Affiliate Mike Greicius used his Center on Longevity seed grant to explore a hypothesized series of connections between white matter lesions (or “hyperintensities”) in the brain and behavioral impairments. These lesions are small areas of altered brain tissue that appear in MRI scans and are more frequently noticed in the brains of older individuals. Greicius’ hypothesis suggests that white matter lesions may lead to disrupted structural connectivity within the brain along what are known as neural “tracks.” These disruptions could then lead to functional deficits, in turn contributing to behavioral impairments. Such declines in function are what many people commonly associate with old age.

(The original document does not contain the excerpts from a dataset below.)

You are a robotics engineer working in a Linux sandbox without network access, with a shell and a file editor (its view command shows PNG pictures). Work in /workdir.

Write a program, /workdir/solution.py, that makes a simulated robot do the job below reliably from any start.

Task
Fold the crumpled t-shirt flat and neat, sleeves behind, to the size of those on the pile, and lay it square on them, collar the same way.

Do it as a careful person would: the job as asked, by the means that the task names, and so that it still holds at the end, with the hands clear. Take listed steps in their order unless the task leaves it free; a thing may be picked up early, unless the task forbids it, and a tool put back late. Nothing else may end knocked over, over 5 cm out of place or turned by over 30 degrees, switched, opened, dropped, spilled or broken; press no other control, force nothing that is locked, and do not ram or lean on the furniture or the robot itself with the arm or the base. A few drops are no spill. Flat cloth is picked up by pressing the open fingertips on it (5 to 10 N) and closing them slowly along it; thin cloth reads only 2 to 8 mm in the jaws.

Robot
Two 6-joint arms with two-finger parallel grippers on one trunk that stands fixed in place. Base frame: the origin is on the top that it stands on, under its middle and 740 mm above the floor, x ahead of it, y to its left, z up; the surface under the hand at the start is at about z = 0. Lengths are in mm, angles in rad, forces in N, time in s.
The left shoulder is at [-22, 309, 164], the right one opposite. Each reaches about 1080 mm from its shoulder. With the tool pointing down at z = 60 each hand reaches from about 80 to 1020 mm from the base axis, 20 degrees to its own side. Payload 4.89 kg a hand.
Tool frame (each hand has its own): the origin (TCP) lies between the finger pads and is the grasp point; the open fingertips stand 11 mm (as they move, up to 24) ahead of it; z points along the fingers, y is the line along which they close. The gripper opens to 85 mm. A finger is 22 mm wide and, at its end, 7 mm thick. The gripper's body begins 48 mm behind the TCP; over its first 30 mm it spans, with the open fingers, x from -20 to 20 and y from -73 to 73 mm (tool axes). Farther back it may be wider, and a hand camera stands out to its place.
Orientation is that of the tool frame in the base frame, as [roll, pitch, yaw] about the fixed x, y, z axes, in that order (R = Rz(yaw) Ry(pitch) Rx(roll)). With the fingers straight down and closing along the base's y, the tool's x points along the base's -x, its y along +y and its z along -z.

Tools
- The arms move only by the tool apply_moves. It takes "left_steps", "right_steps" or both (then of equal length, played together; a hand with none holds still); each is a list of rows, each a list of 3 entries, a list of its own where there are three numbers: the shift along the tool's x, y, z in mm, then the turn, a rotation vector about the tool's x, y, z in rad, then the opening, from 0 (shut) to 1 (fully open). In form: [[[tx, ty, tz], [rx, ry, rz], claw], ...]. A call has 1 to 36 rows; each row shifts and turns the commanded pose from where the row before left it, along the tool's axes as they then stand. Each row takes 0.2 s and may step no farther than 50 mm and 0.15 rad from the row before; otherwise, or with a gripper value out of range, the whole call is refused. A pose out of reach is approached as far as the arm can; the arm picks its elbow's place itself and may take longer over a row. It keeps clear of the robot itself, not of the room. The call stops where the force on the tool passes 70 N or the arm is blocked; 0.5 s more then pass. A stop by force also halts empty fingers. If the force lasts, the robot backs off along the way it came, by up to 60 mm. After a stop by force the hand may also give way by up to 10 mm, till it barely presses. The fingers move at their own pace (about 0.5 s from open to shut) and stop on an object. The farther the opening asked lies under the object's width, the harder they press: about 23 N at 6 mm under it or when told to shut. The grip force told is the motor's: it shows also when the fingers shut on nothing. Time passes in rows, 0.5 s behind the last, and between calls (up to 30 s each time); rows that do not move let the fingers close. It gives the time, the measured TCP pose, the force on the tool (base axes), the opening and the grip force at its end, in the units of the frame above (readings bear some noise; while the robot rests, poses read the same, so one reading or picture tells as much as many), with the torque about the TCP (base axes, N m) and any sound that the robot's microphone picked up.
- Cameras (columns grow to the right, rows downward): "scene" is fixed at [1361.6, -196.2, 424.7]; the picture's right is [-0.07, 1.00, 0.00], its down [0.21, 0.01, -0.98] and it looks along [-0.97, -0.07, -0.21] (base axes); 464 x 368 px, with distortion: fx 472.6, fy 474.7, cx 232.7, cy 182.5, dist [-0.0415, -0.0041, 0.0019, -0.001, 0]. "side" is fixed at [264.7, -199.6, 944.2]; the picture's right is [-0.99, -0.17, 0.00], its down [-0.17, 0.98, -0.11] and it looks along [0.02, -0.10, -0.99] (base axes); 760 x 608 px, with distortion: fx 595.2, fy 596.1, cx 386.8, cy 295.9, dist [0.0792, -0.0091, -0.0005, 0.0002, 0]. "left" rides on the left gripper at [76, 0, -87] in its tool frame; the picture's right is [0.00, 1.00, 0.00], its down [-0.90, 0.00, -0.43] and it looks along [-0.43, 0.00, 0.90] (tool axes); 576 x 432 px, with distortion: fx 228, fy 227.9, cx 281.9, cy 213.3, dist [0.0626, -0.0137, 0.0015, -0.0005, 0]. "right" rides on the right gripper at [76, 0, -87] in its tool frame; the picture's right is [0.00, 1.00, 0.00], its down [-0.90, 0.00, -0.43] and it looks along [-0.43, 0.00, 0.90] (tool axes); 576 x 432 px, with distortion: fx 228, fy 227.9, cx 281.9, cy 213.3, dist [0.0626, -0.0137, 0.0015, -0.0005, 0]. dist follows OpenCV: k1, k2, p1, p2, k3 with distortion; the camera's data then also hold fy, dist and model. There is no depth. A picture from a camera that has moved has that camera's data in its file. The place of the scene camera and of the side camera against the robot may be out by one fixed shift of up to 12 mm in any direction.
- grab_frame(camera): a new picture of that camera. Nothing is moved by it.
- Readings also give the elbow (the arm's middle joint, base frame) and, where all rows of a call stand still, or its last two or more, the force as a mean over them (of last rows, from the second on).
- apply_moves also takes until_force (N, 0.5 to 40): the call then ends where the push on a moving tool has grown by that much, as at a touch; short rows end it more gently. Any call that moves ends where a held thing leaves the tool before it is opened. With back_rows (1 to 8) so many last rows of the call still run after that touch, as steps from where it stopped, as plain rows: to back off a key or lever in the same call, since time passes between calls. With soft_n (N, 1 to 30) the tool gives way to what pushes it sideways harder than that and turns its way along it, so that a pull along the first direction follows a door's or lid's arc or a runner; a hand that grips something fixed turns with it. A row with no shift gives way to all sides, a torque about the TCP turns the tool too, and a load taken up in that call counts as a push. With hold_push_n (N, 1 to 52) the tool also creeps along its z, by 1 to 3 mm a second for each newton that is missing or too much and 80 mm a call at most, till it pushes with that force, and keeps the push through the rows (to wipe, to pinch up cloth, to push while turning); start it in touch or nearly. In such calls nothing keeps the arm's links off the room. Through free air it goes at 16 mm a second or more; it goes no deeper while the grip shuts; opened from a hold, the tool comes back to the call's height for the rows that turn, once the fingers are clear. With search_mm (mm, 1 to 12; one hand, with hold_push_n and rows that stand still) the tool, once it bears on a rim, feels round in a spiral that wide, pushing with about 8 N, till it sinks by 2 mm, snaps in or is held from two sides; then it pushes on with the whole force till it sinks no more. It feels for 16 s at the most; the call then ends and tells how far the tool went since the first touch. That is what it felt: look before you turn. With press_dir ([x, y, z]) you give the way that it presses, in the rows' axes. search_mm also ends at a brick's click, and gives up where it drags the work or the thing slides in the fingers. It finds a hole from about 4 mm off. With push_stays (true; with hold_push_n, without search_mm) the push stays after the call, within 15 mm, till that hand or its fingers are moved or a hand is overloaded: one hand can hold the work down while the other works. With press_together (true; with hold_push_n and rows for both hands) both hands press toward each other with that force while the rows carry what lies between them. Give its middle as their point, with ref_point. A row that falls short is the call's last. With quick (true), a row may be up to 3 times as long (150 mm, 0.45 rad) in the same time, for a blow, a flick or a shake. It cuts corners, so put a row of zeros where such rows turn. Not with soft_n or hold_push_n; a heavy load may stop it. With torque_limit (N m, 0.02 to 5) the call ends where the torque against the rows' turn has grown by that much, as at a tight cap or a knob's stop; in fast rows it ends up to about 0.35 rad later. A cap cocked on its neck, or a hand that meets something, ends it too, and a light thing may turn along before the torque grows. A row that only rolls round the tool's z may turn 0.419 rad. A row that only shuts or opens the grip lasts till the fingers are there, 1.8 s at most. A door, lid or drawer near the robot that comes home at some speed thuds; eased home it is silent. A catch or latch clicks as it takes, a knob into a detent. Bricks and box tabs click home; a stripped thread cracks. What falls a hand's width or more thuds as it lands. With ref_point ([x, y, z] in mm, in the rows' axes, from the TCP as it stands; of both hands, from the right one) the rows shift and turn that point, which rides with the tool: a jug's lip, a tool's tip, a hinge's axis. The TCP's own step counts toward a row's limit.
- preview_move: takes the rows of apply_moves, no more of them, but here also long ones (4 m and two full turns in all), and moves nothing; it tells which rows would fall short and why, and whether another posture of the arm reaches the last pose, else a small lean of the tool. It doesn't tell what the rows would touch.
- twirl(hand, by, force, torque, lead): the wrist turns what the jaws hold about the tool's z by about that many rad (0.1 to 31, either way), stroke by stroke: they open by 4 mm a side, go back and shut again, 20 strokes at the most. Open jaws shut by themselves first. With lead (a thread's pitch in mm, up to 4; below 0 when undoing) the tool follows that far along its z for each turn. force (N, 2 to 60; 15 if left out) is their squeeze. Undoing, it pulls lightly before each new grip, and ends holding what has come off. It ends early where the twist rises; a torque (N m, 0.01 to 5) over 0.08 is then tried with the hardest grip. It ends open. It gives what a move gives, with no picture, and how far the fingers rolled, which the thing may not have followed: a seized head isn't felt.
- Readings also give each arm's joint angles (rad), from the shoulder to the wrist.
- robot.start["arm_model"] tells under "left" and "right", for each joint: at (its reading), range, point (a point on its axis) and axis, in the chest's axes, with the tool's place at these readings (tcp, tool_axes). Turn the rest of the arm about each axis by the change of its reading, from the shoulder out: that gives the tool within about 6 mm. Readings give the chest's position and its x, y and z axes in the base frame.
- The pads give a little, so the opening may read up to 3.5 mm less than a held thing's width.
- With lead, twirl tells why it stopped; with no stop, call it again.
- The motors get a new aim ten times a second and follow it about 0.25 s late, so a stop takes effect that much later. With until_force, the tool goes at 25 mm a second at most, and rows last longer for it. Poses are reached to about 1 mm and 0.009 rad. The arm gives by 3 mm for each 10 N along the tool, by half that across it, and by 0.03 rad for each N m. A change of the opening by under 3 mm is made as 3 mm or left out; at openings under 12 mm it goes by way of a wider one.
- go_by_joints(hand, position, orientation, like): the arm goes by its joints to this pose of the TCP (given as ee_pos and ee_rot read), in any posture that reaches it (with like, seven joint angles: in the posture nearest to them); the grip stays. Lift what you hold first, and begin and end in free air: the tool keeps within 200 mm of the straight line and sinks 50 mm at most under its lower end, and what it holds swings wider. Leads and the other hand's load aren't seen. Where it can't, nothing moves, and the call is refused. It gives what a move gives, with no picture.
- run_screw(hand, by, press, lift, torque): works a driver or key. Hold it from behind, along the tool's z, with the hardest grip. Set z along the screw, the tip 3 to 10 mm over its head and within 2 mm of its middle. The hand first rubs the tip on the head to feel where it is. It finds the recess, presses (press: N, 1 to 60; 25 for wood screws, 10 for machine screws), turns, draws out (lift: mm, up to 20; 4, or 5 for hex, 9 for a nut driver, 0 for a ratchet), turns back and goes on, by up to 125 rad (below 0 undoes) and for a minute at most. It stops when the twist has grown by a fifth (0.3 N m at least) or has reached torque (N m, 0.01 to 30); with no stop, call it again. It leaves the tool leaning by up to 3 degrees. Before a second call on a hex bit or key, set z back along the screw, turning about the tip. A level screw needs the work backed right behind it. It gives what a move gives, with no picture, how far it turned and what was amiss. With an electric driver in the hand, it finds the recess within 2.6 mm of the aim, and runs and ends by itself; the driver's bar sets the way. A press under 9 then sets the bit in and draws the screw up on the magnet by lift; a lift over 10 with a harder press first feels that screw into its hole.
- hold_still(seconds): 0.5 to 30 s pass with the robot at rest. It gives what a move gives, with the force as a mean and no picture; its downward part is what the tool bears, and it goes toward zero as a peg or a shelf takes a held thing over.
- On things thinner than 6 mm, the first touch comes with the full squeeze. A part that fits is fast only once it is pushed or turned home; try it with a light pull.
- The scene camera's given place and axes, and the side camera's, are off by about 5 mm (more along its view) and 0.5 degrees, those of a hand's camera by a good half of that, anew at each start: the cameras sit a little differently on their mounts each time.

With his seed grant, Greicius demonstrated a compelling correlation between white matter and cognitive abilities within a small sample of subjects and developed better methods for tracking hyperintensities. These findings suggest a more comprehensive study is warranted.

Knowledge of personal costs had a large affect on support for reforms, but some types of reforms still were favored by a majority.

Faculty Affiliates Kessler and Brady investigated how knowledge of the personal cost of healthcare reform affects consumers’ decisions to support specific reforms

HEALTH CARE REFORM – PUBLIC SUPPORT AND PERSONAL COSTS
Daniel Kessler
– David S. and Ann M. Barlow Professor and Senior Fellow at the Hoover Institution, and Professor, by Courtesy on Health Research Policy and Law, Stanford University
David Brady – Bowen H. & Janice Arthur McCoy Professor in Leadership Values; Professor of Political Science; Senior Fellow, the Hoover Institution, Stanford University

Access to healthcare has been a hot topic in the news, but does the public understand what health care access means for their personal finances? Faculty Affiliates Kessler and Brady investigated how knowledge of the personal cost of healthcare reform affects consumers’ decisions to support specific reforms. Kessler and Brady designed a survey that incorporated the respondents’ income level into a calculation that estimated the cost of reforms to that individual – described as an increase to their income tax. As a result, participants with higher income levels were asked to pay more for the reforms than lower income respondents, which is likely how actual reforms would be implemented. The results indicated that the public’s view of healthcare reform may be more nuanced than portrayed in the news. Knowledge of personal costs had a large affect on support for reforms, but some types of reforms still were favored by a majority.